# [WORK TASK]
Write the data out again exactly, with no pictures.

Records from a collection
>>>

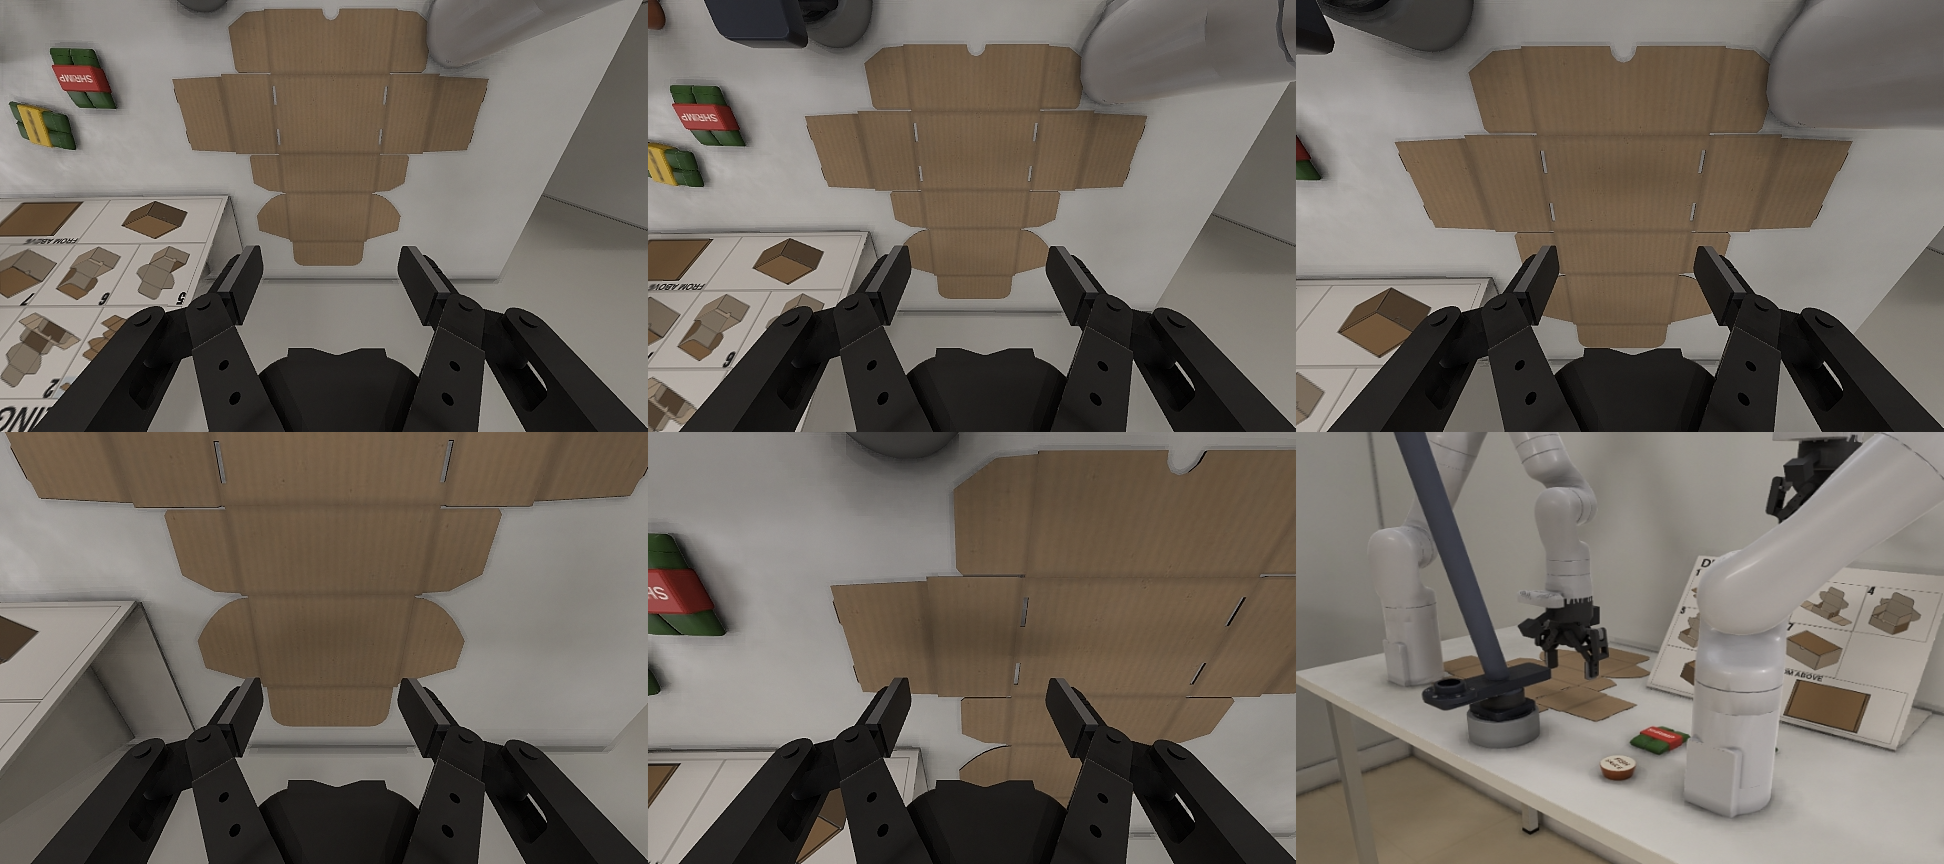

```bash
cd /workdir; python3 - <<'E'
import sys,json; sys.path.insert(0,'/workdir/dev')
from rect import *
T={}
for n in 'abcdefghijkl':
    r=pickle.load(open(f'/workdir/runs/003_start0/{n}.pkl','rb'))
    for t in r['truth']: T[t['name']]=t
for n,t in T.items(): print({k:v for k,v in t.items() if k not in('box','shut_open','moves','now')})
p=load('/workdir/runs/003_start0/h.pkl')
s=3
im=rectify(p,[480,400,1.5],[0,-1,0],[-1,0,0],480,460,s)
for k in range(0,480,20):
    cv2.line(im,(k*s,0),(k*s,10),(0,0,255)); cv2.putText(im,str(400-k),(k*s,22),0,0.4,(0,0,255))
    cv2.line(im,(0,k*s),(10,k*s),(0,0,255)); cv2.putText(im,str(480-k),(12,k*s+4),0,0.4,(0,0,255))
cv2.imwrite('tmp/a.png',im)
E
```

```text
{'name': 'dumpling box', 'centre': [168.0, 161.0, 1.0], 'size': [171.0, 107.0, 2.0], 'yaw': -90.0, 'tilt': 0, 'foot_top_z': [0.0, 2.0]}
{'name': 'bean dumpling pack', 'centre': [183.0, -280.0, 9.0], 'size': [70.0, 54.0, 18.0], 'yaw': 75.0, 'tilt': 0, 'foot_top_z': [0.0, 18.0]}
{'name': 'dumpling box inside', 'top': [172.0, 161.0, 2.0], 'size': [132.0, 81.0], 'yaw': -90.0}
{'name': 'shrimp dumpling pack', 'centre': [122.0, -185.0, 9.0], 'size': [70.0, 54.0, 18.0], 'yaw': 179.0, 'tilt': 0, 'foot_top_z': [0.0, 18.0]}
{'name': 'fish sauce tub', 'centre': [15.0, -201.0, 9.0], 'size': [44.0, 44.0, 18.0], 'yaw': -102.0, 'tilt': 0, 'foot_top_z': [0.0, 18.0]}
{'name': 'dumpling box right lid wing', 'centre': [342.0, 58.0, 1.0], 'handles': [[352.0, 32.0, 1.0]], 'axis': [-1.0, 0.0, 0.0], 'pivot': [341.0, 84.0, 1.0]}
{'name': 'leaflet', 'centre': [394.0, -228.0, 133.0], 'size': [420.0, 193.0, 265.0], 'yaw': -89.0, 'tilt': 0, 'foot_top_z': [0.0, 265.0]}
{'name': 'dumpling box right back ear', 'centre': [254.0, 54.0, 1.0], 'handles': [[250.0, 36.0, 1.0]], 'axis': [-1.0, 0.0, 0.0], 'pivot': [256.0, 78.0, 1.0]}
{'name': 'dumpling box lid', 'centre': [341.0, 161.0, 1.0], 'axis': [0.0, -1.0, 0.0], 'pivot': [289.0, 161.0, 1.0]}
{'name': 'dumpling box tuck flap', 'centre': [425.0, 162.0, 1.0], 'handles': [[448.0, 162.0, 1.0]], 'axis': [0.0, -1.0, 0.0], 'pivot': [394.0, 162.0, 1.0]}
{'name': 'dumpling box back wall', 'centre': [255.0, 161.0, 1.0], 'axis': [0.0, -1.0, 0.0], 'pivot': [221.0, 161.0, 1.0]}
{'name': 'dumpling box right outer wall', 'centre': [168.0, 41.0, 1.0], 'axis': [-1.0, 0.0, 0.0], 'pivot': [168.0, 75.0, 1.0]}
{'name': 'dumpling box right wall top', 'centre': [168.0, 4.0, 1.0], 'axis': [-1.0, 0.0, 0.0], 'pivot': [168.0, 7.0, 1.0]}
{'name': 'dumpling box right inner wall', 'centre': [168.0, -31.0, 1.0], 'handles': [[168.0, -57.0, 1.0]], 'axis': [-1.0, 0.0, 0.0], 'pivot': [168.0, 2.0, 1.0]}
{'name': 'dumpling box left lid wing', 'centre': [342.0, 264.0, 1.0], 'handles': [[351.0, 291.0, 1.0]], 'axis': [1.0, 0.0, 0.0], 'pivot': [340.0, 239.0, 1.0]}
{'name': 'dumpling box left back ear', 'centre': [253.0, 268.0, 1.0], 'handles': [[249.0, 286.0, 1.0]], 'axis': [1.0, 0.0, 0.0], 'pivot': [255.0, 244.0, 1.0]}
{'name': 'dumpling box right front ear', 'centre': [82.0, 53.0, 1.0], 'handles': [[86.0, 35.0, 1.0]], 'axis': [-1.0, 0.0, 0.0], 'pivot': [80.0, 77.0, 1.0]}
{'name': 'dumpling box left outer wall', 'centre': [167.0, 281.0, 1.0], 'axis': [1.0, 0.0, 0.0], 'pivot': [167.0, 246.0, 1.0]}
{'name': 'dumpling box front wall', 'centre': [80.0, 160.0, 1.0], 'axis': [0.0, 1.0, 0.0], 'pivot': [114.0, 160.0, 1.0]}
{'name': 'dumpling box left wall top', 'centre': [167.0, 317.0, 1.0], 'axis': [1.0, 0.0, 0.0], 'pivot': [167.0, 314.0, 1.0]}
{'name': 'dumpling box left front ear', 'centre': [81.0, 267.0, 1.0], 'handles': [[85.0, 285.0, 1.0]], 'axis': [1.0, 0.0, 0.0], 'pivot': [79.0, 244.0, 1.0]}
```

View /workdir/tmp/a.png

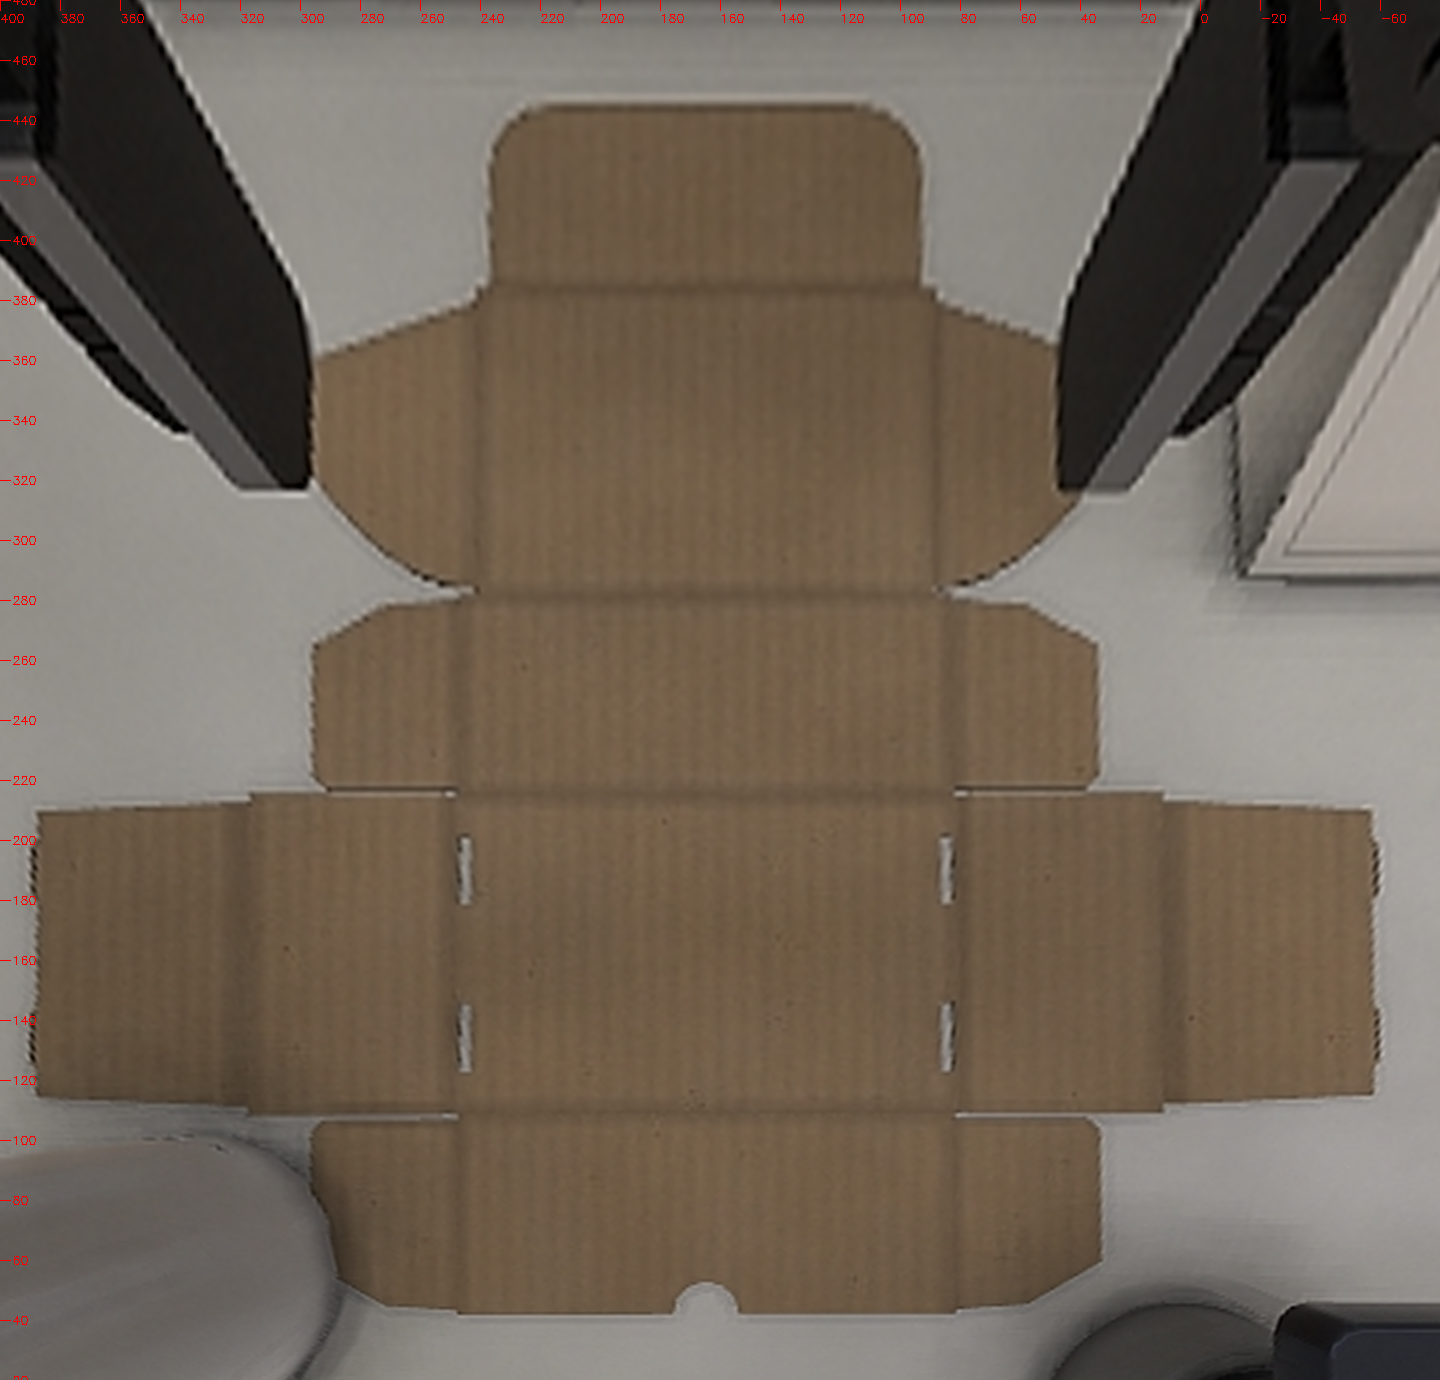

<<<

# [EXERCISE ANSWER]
```bash
cd /workdir; python3 - <<'E'
import sys,json; sys.path.insert(0,'/workdir/dev')
from rect import *
T={}
for n in 'abcdefghijkl':
    r=pickle.load(open(f'/workdir/runs/003_start0/{n}.pkl','rb'))
    for t in r['truth']: T[t['name']]=t
for n,t in T.items(): print({k:v for k,v in t.items() if k not in('box','shut_open','moves','now')})
p=load('/workdir/runs/003_start0/h.pkl')
s=3
im=rectify(p,[480,400,1.5],[0,-1,0],[-1,0,0],480,460,s)
for k in range(0,480,20):
    cv2.line(im,(k*s,0),(k*s,10),(0,0,255)); cv2.putText(im,str(400-k),(k*s,22),0,0.4,(0,0,255))
    cv2.line(im,(0,k*s),(10,k*s),(0,0,255)); cv2.putText(im,str(480-k),(12,k*s+4),0,0.4,(0,0,255))
cv2.imwrite('tmp/a.png',im)
E
```

```text
{'name': 'dumpling box', 'centre': [168.0, 161.0, 1.0], 'size': [171.0, 107.0, 2.0], 'yaw': -90.0, 'tilt': 0, 'foot_top_z': [0.0, 2.0]}
{'name': 'bean dumpling pack', 'centre': [183.0, -280.0, 9.0], 'size': [70.0, 54.0, 18.0], 'yaw': 75.0, 'tilt': 0, 'foot_top_z': [0.0, 18.0]}
{'name': 'dumpling box inside', 'top': [172.0, 161.0, 2.0], 'size': [132.0, 81.0], 'yaw': -90.0}
{'name': 'shrimp dumpling pack', 'centre': [122.0, -185.0, 9.0], 'size': [70.0, 54.0, 18.0], 'yaw': 179.0, 'tilt': 0, 'foot_top_z': [0.0, 18.0]}
{'name': 'fish sauce tub', 'centre': [15.0, -201.0, 9.0], 'size': [44.0, 44.0, 18.0], 'yaw': -102.0, 'tilt': 0, 'foot_top_z': [0.0, 18.0]}
{'name': 'dumpling box right lid wing', 'centre': [342.0, 58.0, 1.0], 'handles': [[352.0, 32.0, 1.0]], 'axis': [-1.0, 0.0, 0.0], 'pivot': [341.0, 84.0, 1.0]}
{'name': 'leaflet', 'centre': [394.0, -228.0, 133.0], 'size': [420.0, 193.0, 265.0], 'yaw': -89.0, 'tilt': 0, 'foot_top_z': [0.0, 265.0]}
{'name': 'dumpling box right back ear', 'centre': [254.0, 54.0, 1.0], 'handles': [[250.0, 36.0, 1.0]], 'axis': [-1.0, 0.0, 0.0], 'pivot': [256.0, 78.0, 1.0]}
{'name': 'dumpling box lid', 'centre': [341.0, 161.0, 1.0], 'axis': [0.0, -1.0, 0.0], 'pivot': [289.0, 161.0, 1.0]}
{'name': 'dumpling box tuck flap', 'centre': [425.0, 162.0, 1.0], 'handles': [[448.0, 162.0, 1.0]], 'axis': [0.0, -1.0, 0.0], 'pivot': [394.0, 162.0, 1.0]}
{'name': 'dumpling box back wall', 'centre': [255.0, 161.0, 1.0], 'axis': [0.0, -1.0, 0.0], 'pivot': [221.0, 161.0, 1.0]}
{'name': 'dumpling box right outer wall', 'centre': [168.0, 41.0, 1.0], 'axis': [-1.0, 0.0, 0.0], 'pivot': [168.0, 75.0, 1.0]}
{'name': 'dumpling box right wall top', 'centre': [168.0, 4.0, 1.0], 'axis': [-1.0, 0.0, 0.0], 'pivot': [168.0, 7.0, 1.0]}
{'name': 'dumpling box right inner wall', 'centre': [168.0, -31.0, 1.0], 'handles': [[168.0, -57.0, 1.0]], 'axis': [-1.0, 0.0, 0.0], 'pivot': [168.0, 2.0, 1.0]}
{'name': 'dumpling box left lid wing', 'centre': [342.0, 264.0, 1.0], 'handles': [[351.0, 291.0, 1.0]], 'axis': [1.0, 0.0, 0.0], 'pivot': [340.0, 239.0, 1.0]}
{'name': 'dumpling box left back ear', 'centre': [253.0, 268.0, 1.0], 'handles': [[249.0, 286.0, 1.0]], 'axis': [1.0, 0.0, 0.0], 'pivot': [255.0, 244.0, 1.0]}
{'name': 'dumpling box right front ear', 'centre': [82.0, 53.0, 1.0], 'handles': [[86.0, 35.0, 1.0]], 'axis': [-1.0, 0.0, 0.0], 'pivot': [80.0, 77.0, 1.0]}
{'name': 'dumpling box left outer wall', 'centre': [167.0, 281.0, 1.0], 'axis': [1.0, 0.0, 0.0], 'pivot': [167.0, 246.0, 1.0]}
{'name': 'dumpling box front wall', 'centre': [80.0, 160.0, 1.0], 'axis': [0.0, 1.0, 0.0], 'pivot': [114.0, 160.0, 1.0]}
{'name': 'dumpling box left wall top', 'centre': [167.0, 317.0, 1.0], 'axis': [1.0, 0.0, 0.0], 'pivot': [167.0, 314.0, 1.0]}
{'name': 'dumpling box left front ear', 'centre': [81.0, 267.0, 1.0], 'handles': [[85.0, 285.0, 1.0]], 'axis': [1.0, 0.0, 0.0], 'pivot': [79.0, 244.0, 1.0]}
```

View /workdir/tmp/a.png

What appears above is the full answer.